Best Television Series – Drama: “Mad Men.” This is a category where there were no losers, but with that said, I really couldn’t imagine any other series than this one taking home the win. Look at the beard on Jon Hamm..and the breasts on Christina Hendricks! I couldn’t believe the music kicked in so quickly on Matthew Weiner, but as someone here said, it’s a basic-cable network. That doesn’t buy you much time, no matter how much acclaim your show gets.

Best Performance by an Actress in a Supporting Role in a Series, Mini-Series, or Motion Picture Made for Television: Chloe Sevigny, “Big Love.” The only thing more upsetting than her win is her dress. I kid. Well, about the win, anyway. (I love Rose Byrne, but after seeing her today at the TCA panel for “Damages,” I was beginning to wonder if she was even capable of smiling anymore.) Seriously, though, that dress is horrid.

9:48 PM: Gervais sips from what is almost certainly a glass of real lager, then struggles to get a laugh from his “Catwoman” joke…which is probably almost as much of a struggle as it took to get Halle Berry into that dress she’s wearing.

9:57 PM: Am I the only one who was just creeped out by DeNiro’s bit about Scorcese having sex with film?

10:00 PM: Great clipfest for Scorcese. Methinks it might be time to go order a copy of “The King of Comedy” from Amazon.

10:12 PM: The lager’s back, as Gervais admits, “I’ve had a couple, I’m not gonna lie to you.” He then blames the alcohol for anyone he might’ve offended, after which he quickly offers up the most incredible introduction of the night: “I like a drink as much as the next man…unless the next man is Mel Gibson.” And just like that, Ricky Gervais is officially the best host of the Golden Globes EVER.

10:16 PM: James Cameron wins for “Avatar,” and Dileep Rao’s Golden Globes party suddenly gets kicked up a notch. I only mention this because he went to that party instead of having dinner with me. You got lucky, Rao!

Best Television Series – Musical or Comedy: “Glee.” That’s going to be one happy set when I go visit it tomorrow. Nice shout-out from Ryan Murphy to Miss Barbra Streisand and the show’s “fake sexy teen cast,” as well as the dedication to everyone who ever got a wedgie in high school. Aw, that’s so sweet of you to include me, Ryan…

Well, that’s it for the TV awards, but I have to hang in there to see if Ricky Gervais has anything else left to say…or anyone else does, for that matter.
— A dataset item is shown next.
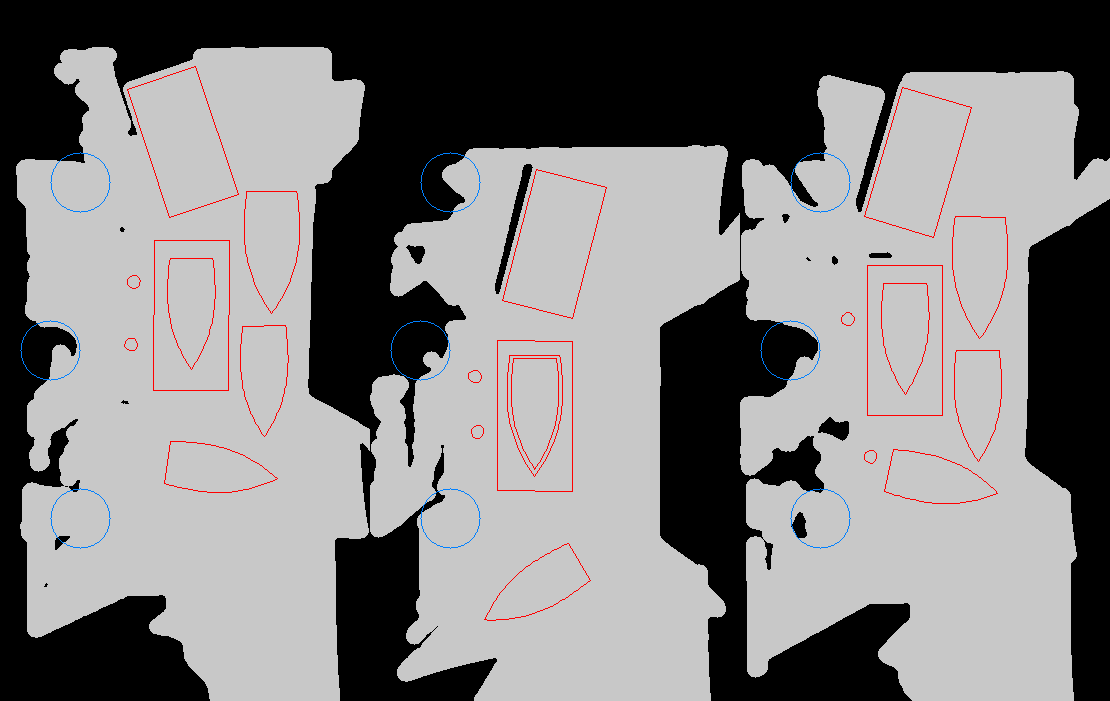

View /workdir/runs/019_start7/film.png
Like, say, the governor of California…

10:34 PM: Damn, even Schwarzenegger can’t resist getting in a jab at NBC!

10:35 PM: Gervais really must be scared of Mickey Rourke if the best he can offer up is, “I haven’t gotten a bad word to say about him, mostly because he’s got arms as big as my legs.”

10:42 PM: I hope the kazillion ads they’ve shown for “Parenthood’ actually earn the show some viewers. I really liked the pilot. I can’t say the same for “The Marriage Ref,” partially because they haven’t produced a screener for us yet, but mostly because of my feud with Jerry Seinfeld. But that’s a story for another time.

10:52 PM: Do you get the impression that, were it not for Chrysler, we might’ve been stuck listening to the Golden Globes on the radio?

10:55 PM: What? Straight into Julia Roberts and Best Motion Picture – Drama without a last appearance from Gervias? Gyp! Oh, well, at least “Avatar” won. Congrats again, Mr. Rao. I just hope that party was worth it…

10:59 PM: Ah, there we go. “If I had one wish, it would be for peace on earth. No, wait, can I change that? It would be for everyone to watch ‘The Ricky Gervais Show,’ on HBO on Feb. 19th.” Way to end on a plug, sir.